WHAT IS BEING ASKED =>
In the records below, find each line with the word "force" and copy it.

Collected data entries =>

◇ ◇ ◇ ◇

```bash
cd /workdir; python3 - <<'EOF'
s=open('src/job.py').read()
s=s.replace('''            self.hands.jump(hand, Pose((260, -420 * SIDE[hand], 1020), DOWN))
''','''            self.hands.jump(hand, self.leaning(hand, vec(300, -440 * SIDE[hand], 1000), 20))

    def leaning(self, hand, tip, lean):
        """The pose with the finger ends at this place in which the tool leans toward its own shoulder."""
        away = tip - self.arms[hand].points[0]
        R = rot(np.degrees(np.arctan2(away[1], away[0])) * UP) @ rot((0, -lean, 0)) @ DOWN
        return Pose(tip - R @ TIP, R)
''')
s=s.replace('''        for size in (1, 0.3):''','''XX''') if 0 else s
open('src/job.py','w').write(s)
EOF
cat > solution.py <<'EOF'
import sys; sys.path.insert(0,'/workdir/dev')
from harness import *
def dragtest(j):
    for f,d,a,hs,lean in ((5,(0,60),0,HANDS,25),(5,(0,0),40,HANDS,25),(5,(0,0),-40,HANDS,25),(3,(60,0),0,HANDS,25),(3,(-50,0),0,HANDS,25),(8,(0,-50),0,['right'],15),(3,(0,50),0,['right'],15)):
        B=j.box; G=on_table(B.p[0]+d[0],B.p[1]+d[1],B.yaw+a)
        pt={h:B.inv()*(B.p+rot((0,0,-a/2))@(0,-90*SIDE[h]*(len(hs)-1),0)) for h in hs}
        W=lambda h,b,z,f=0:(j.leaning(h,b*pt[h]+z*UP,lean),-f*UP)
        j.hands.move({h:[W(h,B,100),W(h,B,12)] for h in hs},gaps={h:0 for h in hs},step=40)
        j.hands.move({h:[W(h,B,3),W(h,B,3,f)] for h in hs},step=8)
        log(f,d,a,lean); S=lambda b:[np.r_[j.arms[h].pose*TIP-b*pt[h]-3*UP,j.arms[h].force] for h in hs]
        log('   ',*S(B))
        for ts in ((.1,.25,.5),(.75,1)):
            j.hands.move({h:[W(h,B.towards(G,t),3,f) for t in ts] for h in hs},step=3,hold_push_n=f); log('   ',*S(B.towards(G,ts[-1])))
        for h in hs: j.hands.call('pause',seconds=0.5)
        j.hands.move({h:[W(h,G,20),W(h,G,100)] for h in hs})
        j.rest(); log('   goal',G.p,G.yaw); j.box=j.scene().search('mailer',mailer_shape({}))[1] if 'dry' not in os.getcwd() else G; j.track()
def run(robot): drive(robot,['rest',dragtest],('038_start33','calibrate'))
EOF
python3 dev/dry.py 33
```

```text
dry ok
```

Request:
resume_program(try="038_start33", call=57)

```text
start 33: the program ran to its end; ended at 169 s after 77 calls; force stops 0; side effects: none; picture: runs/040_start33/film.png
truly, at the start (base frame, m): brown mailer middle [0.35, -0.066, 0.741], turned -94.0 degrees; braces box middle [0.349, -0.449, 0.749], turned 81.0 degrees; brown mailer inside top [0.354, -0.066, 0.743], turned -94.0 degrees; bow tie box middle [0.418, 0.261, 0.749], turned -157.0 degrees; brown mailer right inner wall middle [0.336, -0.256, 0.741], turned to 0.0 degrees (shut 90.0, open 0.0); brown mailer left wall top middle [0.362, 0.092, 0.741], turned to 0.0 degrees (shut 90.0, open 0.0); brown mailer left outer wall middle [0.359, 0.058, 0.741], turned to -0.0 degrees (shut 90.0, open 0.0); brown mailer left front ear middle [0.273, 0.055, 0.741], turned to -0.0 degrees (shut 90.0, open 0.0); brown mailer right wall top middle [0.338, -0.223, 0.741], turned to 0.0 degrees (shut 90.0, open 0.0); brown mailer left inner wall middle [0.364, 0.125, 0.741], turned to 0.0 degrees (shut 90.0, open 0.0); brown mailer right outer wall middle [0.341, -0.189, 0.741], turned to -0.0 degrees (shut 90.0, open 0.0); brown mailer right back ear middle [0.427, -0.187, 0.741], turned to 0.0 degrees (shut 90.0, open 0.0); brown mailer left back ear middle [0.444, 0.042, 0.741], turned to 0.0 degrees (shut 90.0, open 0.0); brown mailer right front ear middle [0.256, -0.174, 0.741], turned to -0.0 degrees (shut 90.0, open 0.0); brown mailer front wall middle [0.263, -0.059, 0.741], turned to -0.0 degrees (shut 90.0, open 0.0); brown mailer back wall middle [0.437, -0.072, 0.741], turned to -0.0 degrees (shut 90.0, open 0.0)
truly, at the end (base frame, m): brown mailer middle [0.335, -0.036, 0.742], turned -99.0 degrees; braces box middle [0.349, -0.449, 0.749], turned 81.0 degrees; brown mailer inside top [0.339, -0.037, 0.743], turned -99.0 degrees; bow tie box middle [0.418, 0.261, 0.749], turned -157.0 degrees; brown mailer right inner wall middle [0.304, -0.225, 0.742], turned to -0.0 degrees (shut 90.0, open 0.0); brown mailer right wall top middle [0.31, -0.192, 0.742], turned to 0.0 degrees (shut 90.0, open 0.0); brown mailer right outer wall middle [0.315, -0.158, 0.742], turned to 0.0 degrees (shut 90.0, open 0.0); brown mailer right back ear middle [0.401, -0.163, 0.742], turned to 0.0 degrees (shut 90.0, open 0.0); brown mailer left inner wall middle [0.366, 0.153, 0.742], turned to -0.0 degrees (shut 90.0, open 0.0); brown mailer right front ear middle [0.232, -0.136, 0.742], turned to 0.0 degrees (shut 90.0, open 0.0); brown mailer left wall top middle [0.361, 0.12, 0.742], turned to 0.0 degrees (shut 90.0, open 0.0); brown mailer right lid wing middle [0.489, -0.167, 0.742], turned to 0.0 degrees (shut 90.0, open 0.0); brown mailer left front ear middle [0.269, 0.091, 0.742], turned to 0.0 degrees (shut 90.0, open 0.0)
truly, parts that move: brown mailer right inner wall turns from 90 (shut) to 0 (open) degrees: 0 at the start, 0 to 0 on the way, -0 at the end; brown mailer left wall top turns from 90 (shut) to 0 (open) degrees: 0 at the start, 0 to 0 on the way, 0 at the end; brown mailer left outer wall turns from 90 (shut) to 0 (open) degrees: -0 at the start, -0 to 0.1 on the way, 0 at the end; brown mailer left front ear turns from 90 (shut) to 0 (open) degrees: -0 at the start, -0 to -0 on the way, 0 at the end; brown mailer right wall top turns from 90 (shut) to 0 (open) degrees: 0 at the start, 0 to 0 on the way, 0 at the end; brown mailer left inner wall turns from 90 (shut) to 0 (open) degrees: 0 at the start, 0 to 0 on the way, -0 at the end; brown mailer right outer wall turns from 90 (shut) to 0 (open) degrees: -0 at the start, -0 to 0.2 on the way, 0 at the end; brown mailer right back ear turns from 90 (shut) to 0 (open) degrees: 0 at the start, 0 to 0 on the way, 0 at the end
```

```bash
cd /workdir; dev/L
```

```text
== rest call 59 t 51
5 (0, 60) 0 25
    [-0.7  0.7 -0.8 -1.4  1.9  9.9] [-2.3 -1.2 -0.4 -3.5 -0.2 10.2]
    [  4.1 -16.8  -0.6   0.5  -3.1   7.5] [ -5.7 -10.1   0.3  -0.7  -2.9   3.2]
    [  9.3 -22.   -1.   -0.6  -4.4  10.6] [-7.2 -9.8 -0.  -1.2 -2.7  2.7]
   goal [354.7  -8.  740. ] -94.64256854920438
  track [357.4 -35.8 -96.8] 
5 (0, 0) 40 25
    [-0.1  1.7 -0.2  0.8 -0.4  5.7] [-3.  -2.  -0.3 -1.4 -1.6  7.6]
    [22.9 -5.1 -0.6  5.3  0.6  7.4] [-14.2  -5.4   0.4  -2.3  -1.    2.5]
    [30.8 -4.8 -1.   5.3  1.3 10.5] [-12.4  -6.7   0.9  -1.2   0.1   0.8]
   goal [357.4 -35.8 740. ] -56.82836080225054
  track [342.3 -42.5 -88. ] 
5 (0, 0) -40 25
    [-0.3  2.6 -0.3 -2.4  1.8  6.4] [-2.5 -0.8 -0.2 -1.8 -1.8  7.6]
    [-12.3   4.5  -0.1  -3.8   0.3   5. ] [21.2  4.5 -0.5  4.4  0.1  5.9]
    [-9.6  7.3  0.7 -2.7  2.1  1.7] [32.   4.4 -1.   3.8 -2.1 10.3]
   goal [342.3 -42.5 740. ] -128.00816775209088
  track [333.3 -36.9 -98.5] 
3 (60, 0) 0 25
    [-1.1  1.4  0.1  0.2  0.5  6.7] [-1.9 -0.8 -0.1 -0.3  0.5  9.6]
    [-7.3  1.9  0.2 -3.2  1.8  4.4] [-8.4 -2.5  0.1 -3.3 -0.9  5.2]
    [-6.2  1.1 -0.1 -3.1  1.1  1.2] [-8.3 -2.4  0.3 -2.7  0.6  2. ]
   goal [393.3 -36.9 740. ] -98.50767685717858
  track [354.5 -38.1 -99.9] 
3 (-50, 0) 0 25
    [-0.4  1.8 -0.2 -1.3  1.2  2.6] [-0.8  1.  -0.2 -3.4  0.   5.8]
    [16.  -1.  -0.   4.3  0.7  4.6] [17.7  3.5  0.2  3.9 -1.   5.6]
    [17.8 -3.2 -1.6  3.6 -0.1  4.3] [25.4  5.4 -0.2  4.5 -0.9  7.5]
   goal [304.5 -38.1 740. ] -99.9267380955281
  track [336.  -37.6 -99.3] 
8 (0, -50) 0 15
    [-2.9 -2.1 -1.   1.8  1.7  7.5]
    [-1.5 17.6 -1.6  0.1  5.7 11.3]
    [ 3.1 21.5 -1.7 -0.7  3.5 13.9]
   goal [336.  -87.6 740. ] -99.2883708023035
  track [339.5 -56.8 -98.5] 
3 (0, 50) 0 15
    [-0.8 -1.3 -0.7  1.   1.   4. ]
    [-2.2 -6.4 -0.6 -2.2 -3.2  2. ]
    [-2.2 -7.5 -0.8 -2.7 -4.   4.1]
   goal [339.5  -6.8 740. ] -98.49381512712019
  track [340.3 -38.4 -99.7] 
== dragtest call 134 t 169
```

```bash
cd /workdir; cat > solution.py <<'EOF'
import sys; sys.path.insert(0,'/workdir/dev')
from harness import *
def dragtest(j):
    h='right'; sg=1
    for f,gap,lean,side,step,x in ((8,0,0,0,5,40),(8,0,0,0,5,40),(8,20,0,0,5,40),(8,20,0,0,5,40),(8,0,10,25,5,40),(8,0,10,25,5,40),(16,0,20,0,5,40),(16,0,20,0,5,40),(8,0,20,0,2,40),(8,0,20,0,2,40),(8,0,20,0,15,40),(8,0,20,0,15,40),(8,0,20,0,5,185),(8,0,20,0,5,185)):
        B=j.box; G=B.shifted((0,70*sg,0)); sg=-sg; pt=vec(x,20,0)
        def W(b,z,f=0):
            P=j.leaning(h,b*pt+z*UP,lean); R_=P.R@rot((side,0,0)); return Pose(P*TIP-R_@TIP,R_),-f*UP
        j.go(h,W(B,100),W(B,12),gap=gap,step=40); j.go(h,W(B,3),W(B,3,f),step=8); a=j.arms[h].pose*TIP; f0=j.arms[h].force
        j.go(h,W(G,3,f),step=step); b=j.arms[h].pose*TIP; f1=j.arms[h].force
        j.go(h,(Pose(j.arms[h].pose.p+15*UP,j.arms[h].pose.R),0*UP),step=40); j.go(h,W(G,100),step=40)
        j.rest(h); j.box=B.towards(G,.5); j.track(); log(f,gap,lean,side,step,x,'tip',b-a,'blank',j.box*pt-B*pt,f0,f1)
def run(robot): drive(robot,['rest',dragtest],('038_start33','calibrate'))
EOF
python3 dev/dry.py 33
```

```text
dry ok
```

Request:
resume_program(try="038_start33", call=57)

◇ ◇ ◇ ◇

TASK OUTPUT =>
        log(f,d,a,lean); S=lambda b:[np.r_[j.arms[h].pose*TIP-b*pt[h]-3*UP,j.arms[h].force] for h in hs]
start 33: the program ran to its end; ended at 169 s after 77 calls; force stops 0; side effects: none; picture: runs/040_start33/film.png
        j.go(h,W(B,100),W(B,12),gap=gap,step=40); j.go(h,W(B,3),W(B,3,f),step=8); a=j.arms[h].pose*TIP; f0=j.arms[h].force
        j.go(h,W(G,3,f),step=step); b=j.arms[h].pose*TIP; f1=j.arms[h].force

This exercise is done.